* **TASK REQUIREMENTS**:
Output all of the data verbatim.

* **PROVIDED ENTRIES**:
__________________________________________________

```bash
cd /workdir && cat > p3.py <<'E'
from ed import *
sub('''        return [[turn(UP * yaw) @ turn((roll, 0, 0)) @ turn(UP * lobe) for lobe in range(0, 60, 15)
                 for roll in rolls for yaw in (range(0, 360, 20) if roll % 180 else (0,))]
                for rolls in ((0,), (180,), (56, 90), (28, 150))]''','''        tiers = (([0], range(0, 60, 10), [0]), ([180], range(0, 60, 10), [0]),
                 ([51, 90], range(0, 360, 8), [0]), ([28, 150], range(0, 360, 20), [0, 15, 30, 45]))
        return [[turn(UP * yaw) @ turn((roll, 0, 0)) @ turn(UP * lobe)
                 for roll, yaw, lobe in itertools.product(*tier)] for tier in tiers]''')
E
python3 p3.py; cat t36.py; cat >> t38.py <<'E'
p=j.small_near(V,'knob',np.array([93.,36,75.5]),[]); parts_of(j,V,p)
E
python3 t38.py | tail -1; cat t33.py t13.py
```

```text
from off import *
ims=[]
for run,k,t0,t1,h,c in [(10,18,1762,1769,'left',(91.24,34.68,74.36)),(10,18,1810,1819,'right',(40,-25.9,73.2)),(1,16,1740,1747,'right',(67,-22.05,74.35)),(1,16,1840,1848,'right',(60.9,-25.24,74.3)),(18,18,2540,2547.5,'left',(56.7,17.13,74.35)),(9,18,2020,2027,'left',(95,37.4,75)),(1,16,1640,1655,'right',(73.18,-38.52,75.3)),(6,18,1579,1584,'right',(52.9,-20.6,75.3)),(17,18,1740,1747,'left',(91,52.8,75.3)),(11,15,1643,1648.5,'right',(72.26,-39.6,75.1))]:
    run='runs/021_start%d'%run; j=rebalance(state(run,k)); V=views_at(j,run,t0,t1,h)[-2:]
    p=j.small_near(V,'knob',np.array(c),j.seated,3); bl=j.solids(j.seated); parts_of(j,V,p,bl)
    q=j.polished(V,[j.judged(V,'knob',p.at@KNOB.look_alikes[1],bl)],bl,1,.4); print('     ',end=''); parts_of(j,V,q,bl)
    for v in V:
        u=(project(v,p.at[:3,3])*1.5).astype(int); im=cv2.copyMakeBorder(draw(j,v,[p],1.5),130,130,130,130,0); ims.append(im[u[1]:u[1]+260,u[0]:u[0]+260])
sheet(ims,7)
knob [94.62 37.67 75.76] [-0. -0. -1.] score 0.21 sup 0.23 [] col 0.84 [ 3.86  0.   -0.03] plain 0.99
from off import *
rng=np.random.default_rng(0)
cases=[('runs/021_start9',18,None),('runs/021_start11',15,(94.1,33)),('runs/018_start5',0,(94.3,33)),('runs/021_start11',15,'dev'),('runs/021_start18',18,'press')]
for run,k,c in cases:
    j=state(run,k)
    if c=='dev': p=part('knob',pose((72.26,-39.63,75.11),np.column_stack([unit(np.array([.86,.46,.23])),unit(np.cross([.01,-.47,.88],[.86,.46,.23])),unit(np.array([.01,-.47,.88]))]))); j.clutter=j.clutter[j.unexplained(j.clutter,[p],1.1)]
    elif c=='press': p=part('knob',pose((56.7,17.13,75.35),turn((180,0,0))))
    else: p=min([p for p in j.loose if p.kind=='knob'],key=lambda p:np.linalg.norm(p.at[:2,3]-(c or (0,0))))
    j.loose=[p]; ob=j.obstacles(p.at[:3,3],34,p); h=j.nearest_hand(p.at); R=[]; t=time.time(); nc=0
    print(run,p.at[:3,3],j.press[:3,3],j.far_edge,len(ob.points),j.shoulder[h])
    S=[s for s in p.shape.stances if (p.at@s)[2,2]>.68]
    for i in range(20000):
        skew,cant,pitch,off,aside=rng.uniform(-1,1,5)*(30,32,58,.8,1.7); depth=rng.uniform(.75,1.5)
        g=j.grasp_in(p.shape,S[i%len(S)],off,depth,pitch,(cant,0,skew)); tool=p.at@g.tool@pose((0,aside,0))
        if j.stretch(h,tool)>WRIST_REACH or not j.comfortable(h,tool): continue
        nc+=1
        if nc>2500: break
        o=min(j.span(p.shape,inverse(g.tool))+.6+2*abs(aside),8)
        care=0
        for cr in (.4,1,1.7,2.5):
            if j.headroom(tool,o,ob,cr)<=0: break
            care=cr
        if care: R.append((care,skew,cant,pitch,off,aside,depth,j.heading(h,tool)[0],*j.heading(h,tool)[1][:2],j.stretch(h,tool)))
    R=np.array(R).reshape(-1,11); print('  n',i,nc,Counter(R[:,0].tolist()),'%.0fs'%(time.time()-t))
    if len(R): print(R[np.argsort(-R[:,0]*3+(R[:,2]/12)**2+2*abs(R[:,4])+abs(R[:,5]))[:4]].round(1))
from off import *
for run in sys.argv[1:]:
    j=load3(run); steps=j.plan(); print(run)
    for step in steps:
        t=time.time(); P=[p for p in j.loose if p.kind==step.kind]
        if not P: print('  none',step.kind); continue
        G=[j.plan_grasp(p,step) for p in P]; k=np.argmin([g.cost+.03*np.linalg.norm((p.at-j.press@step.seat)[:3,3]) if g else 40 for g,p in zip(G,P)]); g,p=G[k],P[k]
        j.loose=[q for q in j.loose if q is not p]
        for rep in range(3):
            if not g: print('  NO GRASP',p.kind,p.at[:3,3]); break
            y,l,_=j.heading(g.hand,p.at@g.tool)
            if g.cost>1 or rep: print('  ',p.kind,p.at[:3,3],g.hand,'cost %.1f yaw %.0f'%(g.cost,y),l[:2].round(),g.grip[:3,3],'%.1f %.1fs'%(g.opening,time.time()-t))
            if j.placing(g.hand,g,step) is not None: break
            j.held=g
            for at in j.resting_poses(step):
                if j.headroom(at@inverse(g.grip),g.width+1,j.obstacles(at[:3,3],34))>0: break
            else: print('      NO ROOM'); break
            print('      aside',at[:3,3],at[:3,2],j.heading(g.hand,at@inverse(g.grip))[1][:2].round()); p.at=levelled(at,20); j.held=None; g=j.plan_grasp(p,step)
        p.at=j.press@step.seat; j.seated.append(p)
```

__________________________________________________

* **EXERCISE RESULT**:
```bash
cd /workdir && cat > p3.py <<'E'
from ed import *
sub('''        return [[turn(UP * yaw) @ turn((roll, 0, 0)) @ turn(UP * lobe) for lobe in range(0, 60, 15)
                 for roll in rolls for yaw in (range(0, 360, 20) if roll % 180 else (0,))]
                for rolls in ((0,), (180,), (56, 90), (28, 150))]''','''        tiers = (([0], range(0, 60, 10), [0]), ([180], range(0, 60, 10), [0]),
                 ([51, 90], range(0, 360, 8), [0]), ([28, 150], range(0, 360, 20), [0, 15, 30, 45]))
        return [[turn(UP * yaw) @ turn((roll, 0, 0)) @ turn(UP * lobe)
                 for roll, yaw, lobe in itertools.product(*tier)] for tier in tiers]''')
E
python3 p3.py; cat t36.py; cat >> t38.py <<'E'
p=j.small_near(V,'knob',np.array([93.,36,75.5]),[]); parts_of(j,V,p)
E
python3 t38.py | tail -1; cat t33.py t13.py
```

```text
from off import *
ims=[]
for run,k,t0,t1,h,c in [(10,18,1762,1769,'left',(91.24,34.68,74.36)),(10,18,1810,1819,'right',(40,-25.9,73.2)),(1,16,1740,1747,'right',(67,-22.05,74.35)),(1,16,1840,1848,'right',(60.9,-25.24,74.3)),(18,18,2540,2547.5,'left',(56.7,17.13,74.35)),(9,18,2020,2027,'left',(95,37.4,75)),(1,16,1640,1655,'right',(73.18,-38.52,75.3)),(6,18,1579,1584,'right',(52.9,-20.6,75.3)),(17,18,1740,1747,'left',(91,52.8,75.3)),(11,15,1643,1648.5,'right',(72.26,-39.6,75.1))]:
    run='runs/021_start%d'%run; j=rebalance(state(run,k)); V=views_at(j,run,t0,t1,h)[-2:]
    p=j.small_near(V,'knob',np.array(c),j.seated,3); bl=j.solids(j.seated); parts_of(j,V,p,bl)
    q=j.polished(V,[j.judged(V,'knob',p.at@KNOB.look_alikes[1],bl)],bl,1,.4); print('     ',end=''); parts_of(j,V,q,bl)
    for v in V:
        u=(project(v,p.at[:3,3])*1.5).astype(int); im=cv2.copyMakeBorder(draw(j,v,[p],1.5),130,130,130,130,0); ims.append(im[u[1]:u[1]+260,u[0]:u[0]+260])
sheet(ims,7)
knob [94.62 37.67 75.76] [-0. -0. -1.] score 0.21 sup 0.23 [] col 0.84 [ 3.86  0.   -0.03] plain 0.99
from off import *
rng=np.random.default_rng(0)
cases=[('runs/021_start9',18,None),('runs/021_start11',15,(94.1,33)),('runs/018_start5',0,(94.3,33)),('runs/021_start11',15,'dev'),('runs/021_start18',18,'press')]
for run,k,c in cases:
    j=state(run,k)
    if c=='dev': p=part('knob',pose((72.26,-39.63,75.11),np.column_stack([unit(np.array([.86,.46,.23])),unit(np.cross([.01,-.47,.88],[.86,.46,.23])),unit(np.array([.01,-.47,.88]))]))); j.clutter=j.clutter[j.unexplained(j.clutter,[p],1.1)]
    elif c=='press': p=part('knob',pose((56.7,17.13,75.35),turn((180,0,0))))
    else: p=min([p for p in j.loose if p.kind=='knob'],key=lambda p:np.linalg.norm(p.at[:2,3]-(c or (0,0))))
    j.loose=[p]; ob=j.obstacles(p.at[:3,3],34,p); h=j.nearest_hand(p.at); R=[]; t=time.time(); nc=0
    print(run,p.at[:3,3],j.press[:3,3],j.far_edge,len(ob.points),j.shoulder[h])
    S=[s for s in p.shape.stances if (p.at@s)[2,2]>.68]
    for i in range(20000):
        skew,cant,pitch,off,aside=rng.uniform(-1,1,5)*(30,32,58,.8,1.7); depth=rng.uniform(.75,1.5)
        g=j.grasp_in(p.shape,S[i%len(S)],off,depth,pitch,(cant,0,skew)); tool=p.at@g.tool@pose((0,aside,0))
        if j.stretch(h,tool)>WRIST_REACH or not j.comfortable(h,tool): continue
        nc+=1
        if nc>2500: break
        o=min(j.span(p.shape,inverse(g.tool))+.6+2*abs(aside),8)
        care=0
        for cr in (.4,1,1.7,2.5):
            if j.headroom(tool,o,ob,cr)<=0: break
            care=cr
        if care: R.append((care,skew,cant,pitch,off,aside,depth,j.heading(h,tool)[0],*j.heading(h,tool)[1][:2],j.stretch(h,tool)))
    R=np.array(R).reshape(-1,11); print('  n',i,nc,Counter(R[:,0].tolist()),'%.0fs'%(time.time()-t))
    if len(R): print(R[np.argsort(-R[:,0]*3+(R[:,2]/12)**2+2*abs(R[:,4])+abs(R[:,5]))[:4]].round(1))
from off import *
for run in sys.argv[1:]:
    j=load3(run); steps=j.plan(); print(run)
    for step in steps:
        t=time.time(); P=[p for p in j.loose if p.kind==step.kind]
        if not P: print('  none',step.kind); continue
        G=[j.plan_grasp(p,step) for p in P]; k=np.argmin([g.cost+.03*np.linalg.norm((p.at-j.press@step.seat)[:3,3]) if g else 40 for g,p in zip(G,P)]); g,p=G[k],P[k]
        j.loose=[q for q in j.loose if q is not p]
        for rep in range(3):
            if not g: print('  NO GRASP',p.kind,p.at[:3,3]); break
            y,l,_=j.heading(g.hand,p.at@g.tool)
            if g.cost>1 or rep: print('  ',p.kind,p.at[:3,3],g.hand,'cost %.1f yaw %.0f'%(g.cost,y),l[:2].round(),g.grip[:3,3],'%.1f %.1fs'%(g.opening,time.time()-t))
            if j.placing(g.hand,g,step) is not None: break
            j.held=g
            for at in j.resting_poses(step):
                if j.headroom(at@inverse(g.grip),g.width+1,j.obstacles(at[:3,3],34))>0: break
            else: print('      NO ROOM'); break
            print('      aside',at[:3,3],at[:3,2],j.heading(g.hand,at@inverse(g.grip))[1][:2].round()); p.at=levelled(at,20); j.held=None; g=j.plan_grasp(p,step)
        p.at=j.press@step.seat; j.seated.append(p)
```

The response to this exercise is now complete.